Читаем Че-Ка полностью

Через час мы уже через наши связи были в курсе всего происшедшего и ждали-гадали с замиранием сердца ужасов. На утро газеты принесли подробности и настойчивое утверждение власть имущих, что это сделали вовсе не «анархисты подполья», а белогвардейцы, подделываясь под анархистов, пытались нанести удар в спину и т. д. Забегая несколько вперед, должен подчеркнуть, что самое тщательное следствие и признание арестованных несомненностью установило, что взрыв был произведен анархистами и группой л. с. — р'ов (Черепановцев), а из Красной книги В. Ч. К., впрочем не увидавшей света и конфискованной тотчас же по напечатании, видно, что никакими белогвардейцами в этом заговоре и не пахло, а вот какая-то «Маня из В. Ч. К.» там фигурирует. Тем не менее началась расправа и расправа жестокая, в ту же ночь.

По рассказу коменданта М. Ч. К. Захарова, прямо с места взрыва приехал в М. Ч. К. бледный, как полотно, и взволнованный Дзержинский и отдал приказ: расстреливать по спискам всех кадет, жандармов, представителей старого режима и разных там князей и графов, находящихся во всех местах заключения Москвы, во всех тюрьмах и лагерях. Так, одним словесным распоряжением одного человека, обрекались на немедленную смерть многие тысячи людей.

Точно установить, сколько успели за ночь и на следующий день перестрелять, конечно, невозможно, но число убитых должно исчисляться по самому скромному расчету — сотнями. На следующий день это распоряжение было отменено вследствие вмешательства В. Ц. И. К.-а и Ц. К. Р. К. П.

Из Бутырок 26—IX утром, часов в 12 была выведена первая партия и отвезена прямо в Петровский парк, где и расстреляна; подвалы Ч. К., где обыкновенно расстреливают, были по-видимому заняты своей «работой» и для бутырцев не хватало места. В эту первую партию попали Макаров, Долгорукий, Грессер и Татищев. Макаров до конца сохранил свою твердость. За ним пришли перед самым обедом в 12 часов. На роковые — «по городу с вещами» — спокойно ответил: «Я давно готов». Медленно, методично сложил свои вещи, отделил все получше для пересылки голодавшей в Петербурге семье, стал прощаться с буквально подавленной его мужеством камерой. Соседи уговорили его написать прощальное письмо домой. У многих стояли слезы на глазах, даже ожесточенные и грубые чекисты не торопили его, как обычно, и, молча потупившись, стояли у дверей.

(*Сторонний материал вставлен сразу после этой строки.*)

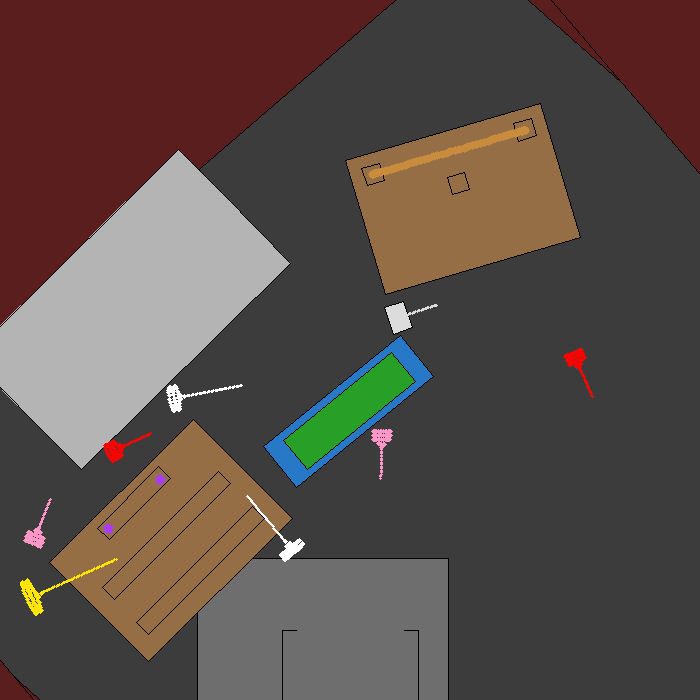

Макаров присел к столу, все так же сосредоточенный и ушедший в глубь себя. Заключительные строки его записки были следующие: «За мной пришли, вероятно на расстрел, иду спокойно, мучительно думать о Вас; да хранит вас, Господь! Ваш несчастный папа».

Видя подавленность и слезы кругом, он попробовал даже пошутить. Обратился к случайно находившемуся в камере эс-эру предложил ему хоть перед смертью выкурить с ним трубку мира. Затем, завернувшись в одеяло (шубу отослал жене), с худшей трубкой в зубах (лучшую тоже отослал), тихо и чинно попрощавшись с соседями, прямой, суровый, спокойный, мерными шагами вышел на коридор, потом мелькнул на дворе все такой же спокойный и сосредоточенный, потом выглянул из «комнаты душ» — место, откуда уводили на расстрел, — и исчез. Спокойно пошел и Долгорукий с небрежной, застывшей улыбкой. Увы, сомневаюсь, чтобы вещи, столь заботливо отобранные Макаровым, дошли до его семьи. От Макарова взял их с обещанием обязательно переслать ранее мной упоминавшийся его сосед по койке Корсак. Слыхал я, что золотые часы, цепочка и медальон судейский, кажется в Саратове Макарову поднесенный сослуживцами, очутился у провокатора-старосты одиночного корпуса Лейте, а шубу Макарова видели на плечах Корсака еще в следующую зиму.